As is obvious from the list, I'm not much for fiction, but I am very interested in food production. I am always concerned as to where my food came from, as I don't care to poison my person with unnecessary chemicals. The details of the industrial food chain seriously gross me out. If a apple came from New Zealand, I'd rather not eat it. I love farmer's markets and I'm a big proponent for supporting the local economy. I won't eat at a restaurant unless it is locally-owned. I believe that stimulating and supporting the local economy will benefit the national economy. However, pouring money into national chains does not support the local economy. The money I spend there, for the most part, travels far away, probably to California, to stimulate and benefit the economy there. No thank-you.

Monday, October 12, 2009

Regarding the Name of the Blog.

The name of my blog is "Things I overheard while talking to myself." This title has a dual purpose. Number one, it's a shout-out to one of my favorite actors, and if we ever met, I'm sure he'd be one of my favorite people, Alan Alda. It's the name of his autobiography that was published a couple of years ago. Now, while I haven't yet had time to read his book, I love the title. It made me laugh out loud. Second....I really do talk to myself. Rather a lot.

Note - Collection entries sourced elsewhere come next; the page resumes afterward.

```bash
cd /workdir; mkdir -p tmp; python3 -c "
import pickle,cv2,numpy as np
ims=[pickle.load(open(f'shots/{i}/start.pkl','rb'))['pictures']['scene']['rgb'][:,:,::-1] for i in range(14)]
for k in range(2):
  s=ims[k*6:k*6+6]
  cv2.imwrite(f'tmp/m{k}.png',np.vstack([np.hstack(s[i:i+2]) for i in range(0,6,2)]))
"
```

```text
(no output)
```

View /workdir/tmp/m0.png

When I was a kid, I would occasionally catch my father talking to himself, and when I asked him about it, he would invariably answer that talking to himself was the only way he could have an intelligent conversation. Hmmm. I'm not so sure how I feel about that.
So yeah, I talk to myself. Sometimes out loud. Often in my car or when I'm home alone. When I'm trying to get to sleep, I tell myself to shut up. Seriously. What do I talk about? I rehearse conversations I intend to have with people. I rehash conversations I've already had with people. I don't hear voices or anything, other than my own. I had a friend a few years ago who was schizophrenic. She heard some other voice - a man's voice. What I experience is nothing like that. It's my own voice and even when I'm rehearsing or rehashing conversations, I control what is said...out loud or not.
One time, when I lived in Philly, I was in my car, driving around, as I often did, and was going over something in my head. Then, I started saying "my" half of the conversation out loud, but quietly. When I looked in the rearview, I remembered that I had a kid in the car - Ben, who was looking at me like I was some kind of crazy person.
Funny.

Monday, October 5, 2009

Blogging.

I'm as bad at blogging as I am at journalling. Still, I'm starting afresh. I've had and dropped two blogs so far: arienfaerie.livejournal.com and fishyoutofwater.livejournal.com.

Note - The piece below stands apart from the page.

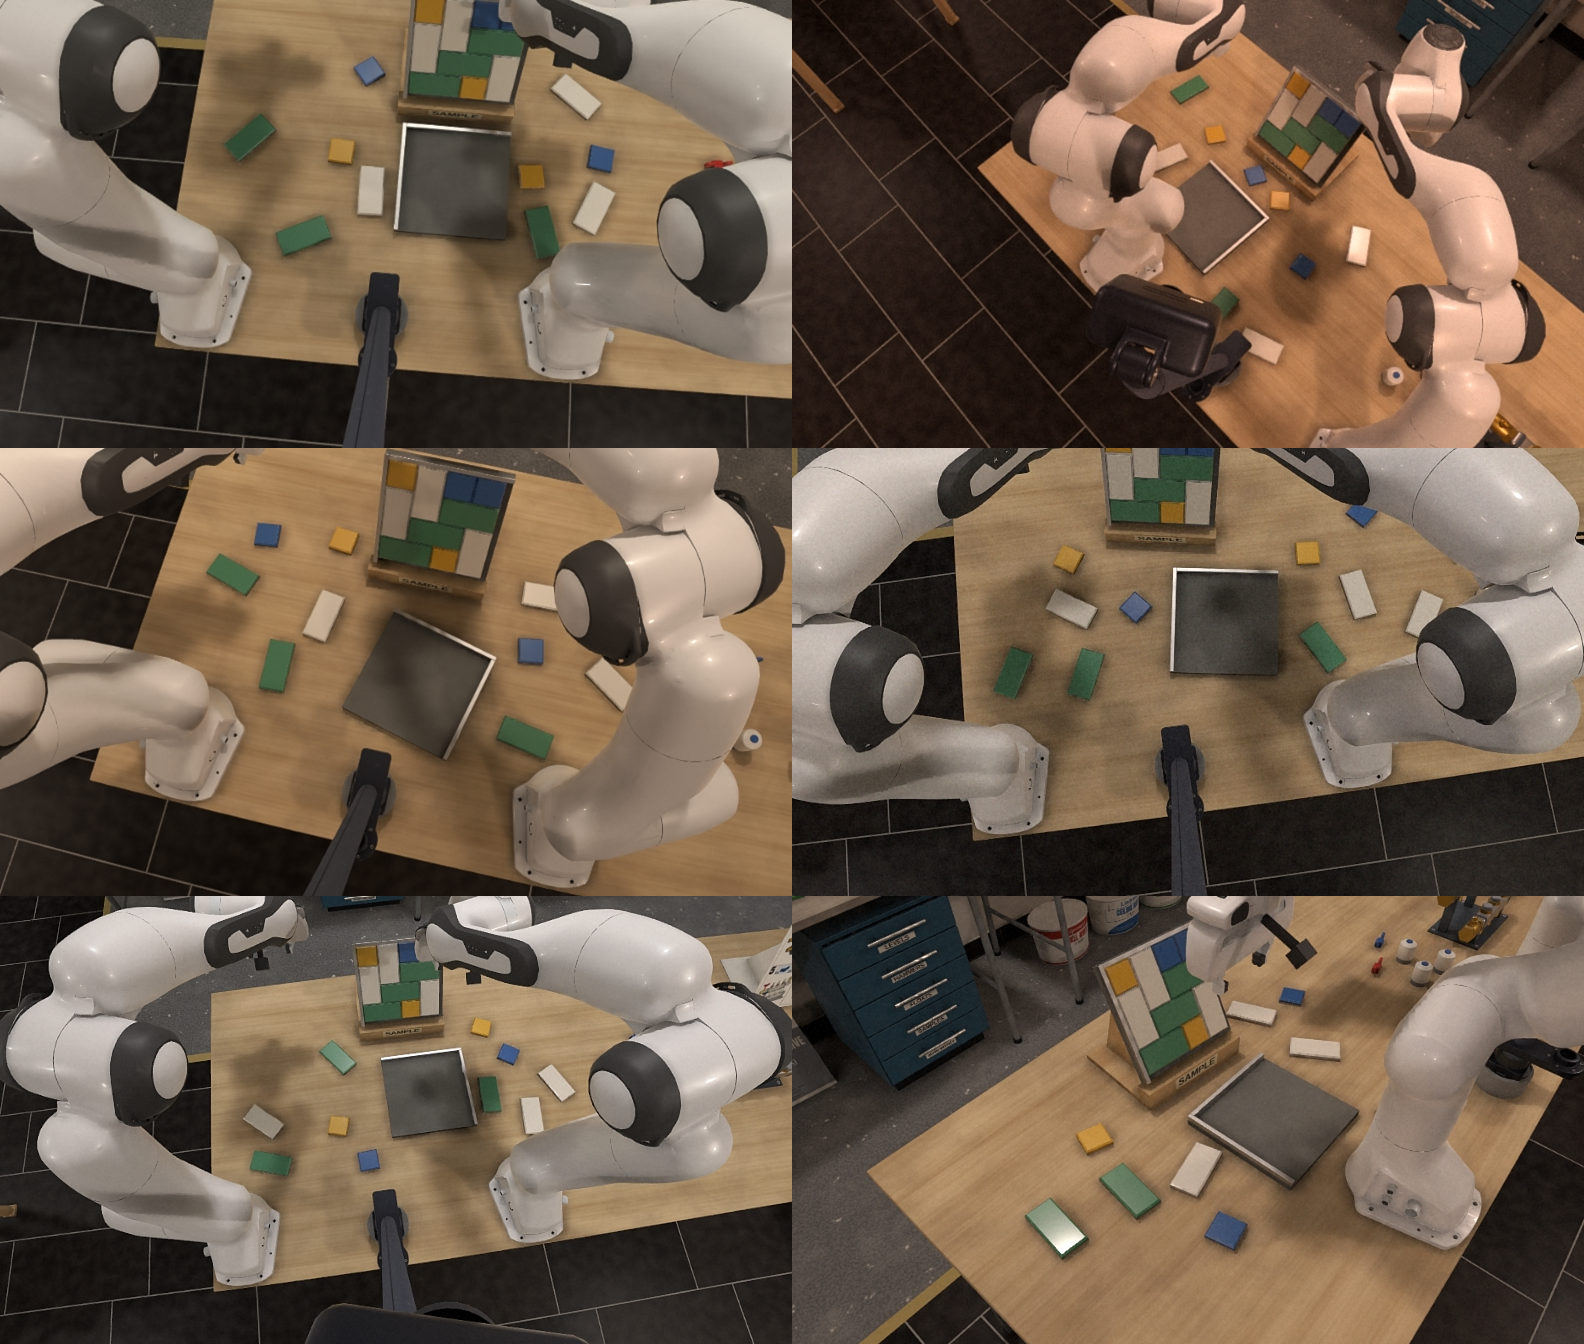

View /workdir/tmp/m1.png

Yup. I'm bad at blogging. I dropped the first one because I was starting a new part of my life, and I had a blog-stalker: an ex that couldn't understand that I didn't want him reading my blog and I DEFINITELY didn't want him commenting on it. Stupid stalkers.

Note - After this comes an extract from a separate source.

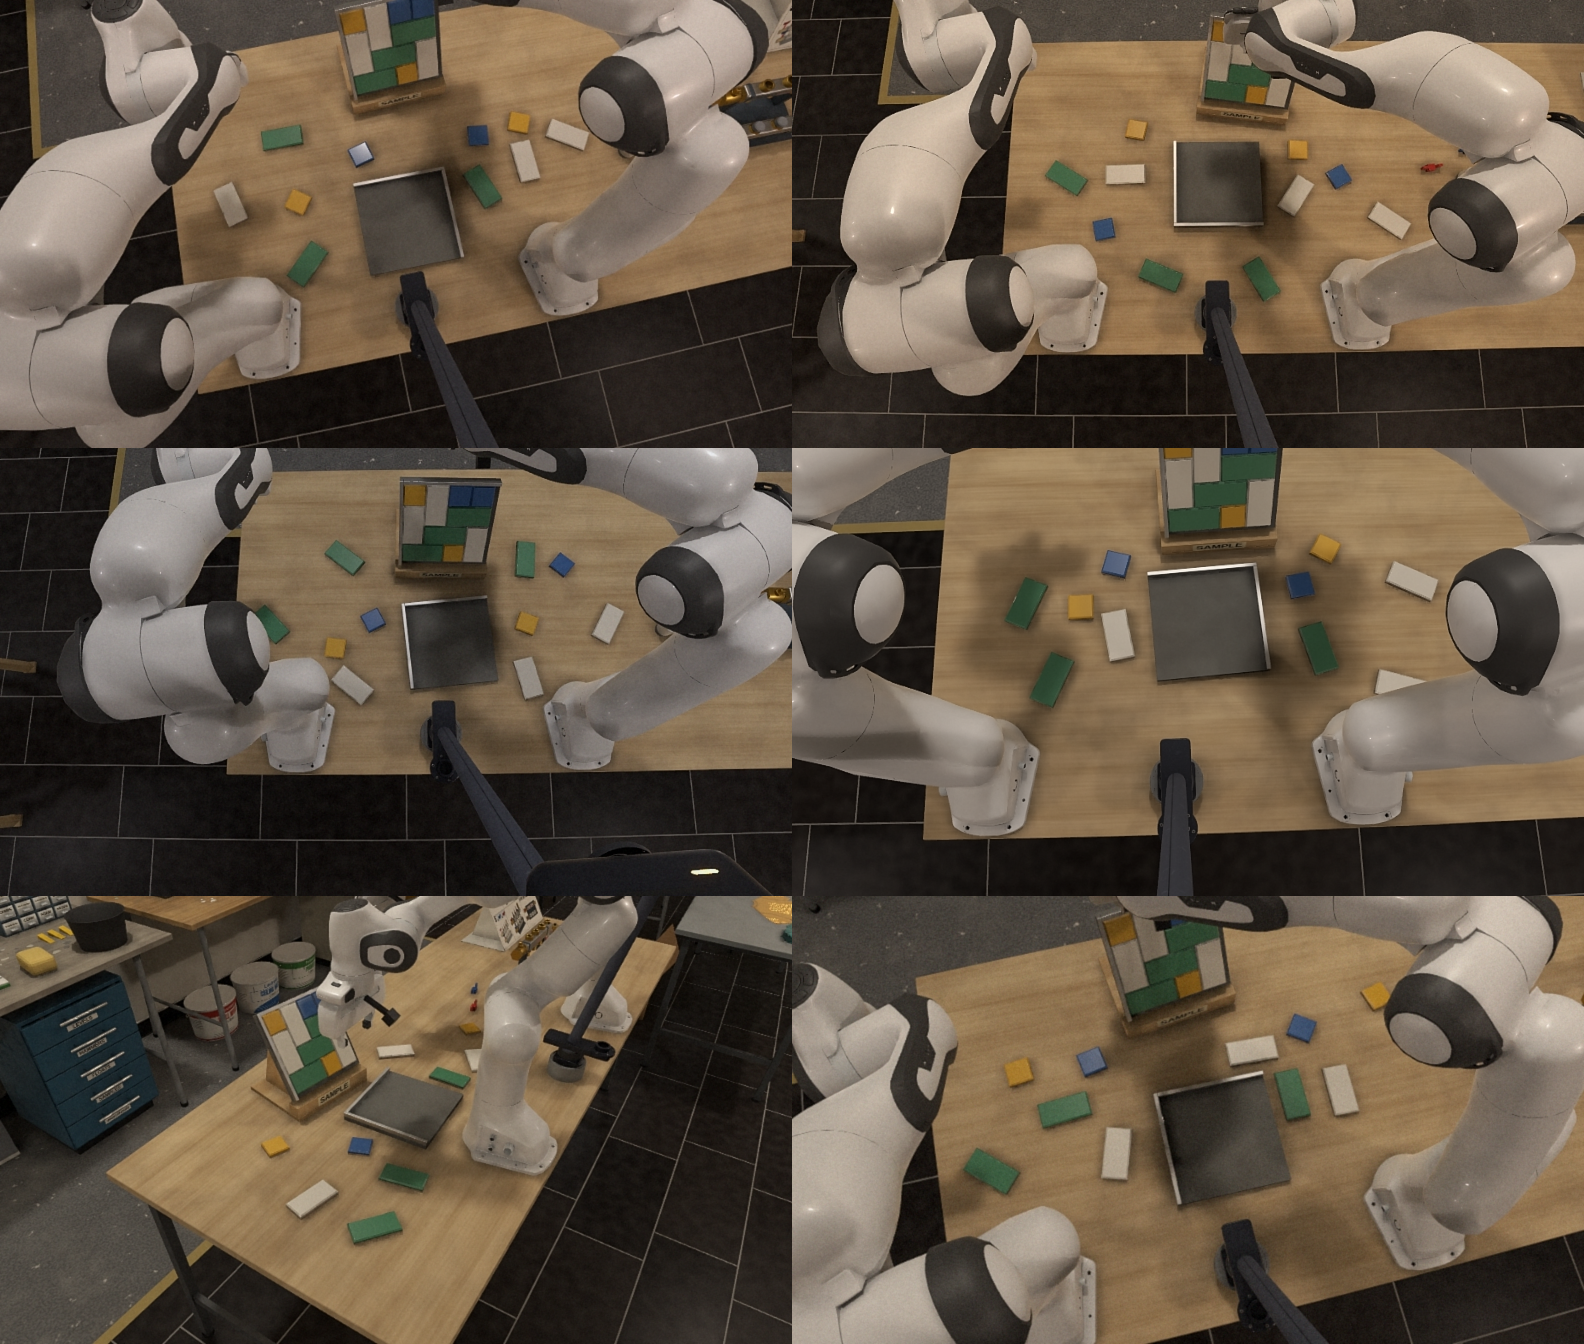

I seem to have dropped the second one because it was supposed to be an anonymous festering pool of guilt-free snarkiness, but everyone kept asking me if I blogged, and I kept giving out addresses, and, well, there's a lot I can't really say on it any more. So, I'm giving up on the author-free snark-blog. Back to regular blogging. Plus, I've decided that I like this website more than livejournal, and so here I am again, starting another new journal.

::sigh::

So, for an update:
I'm in a never-ending MA program in Linguistics at BYU. It wouldn't be so never-ending if I could get around to writing a thesis. I've done all of the coursework, and have been through three different thesis topics. Go me.
If I ever manage to finish this degree, I hope to pursue a PhD in Linguistics with an emphasis on language and the law, also called Forensic Linguistics.

I just finished organizing and running a Linguistics conference, for the Linuistic Association of the Southwest. It was busy and crazy and awesome. I love being overly busy and on the edge of going crazy...not really sure why, but I'm pretty sure the stress'll kill me one of these days.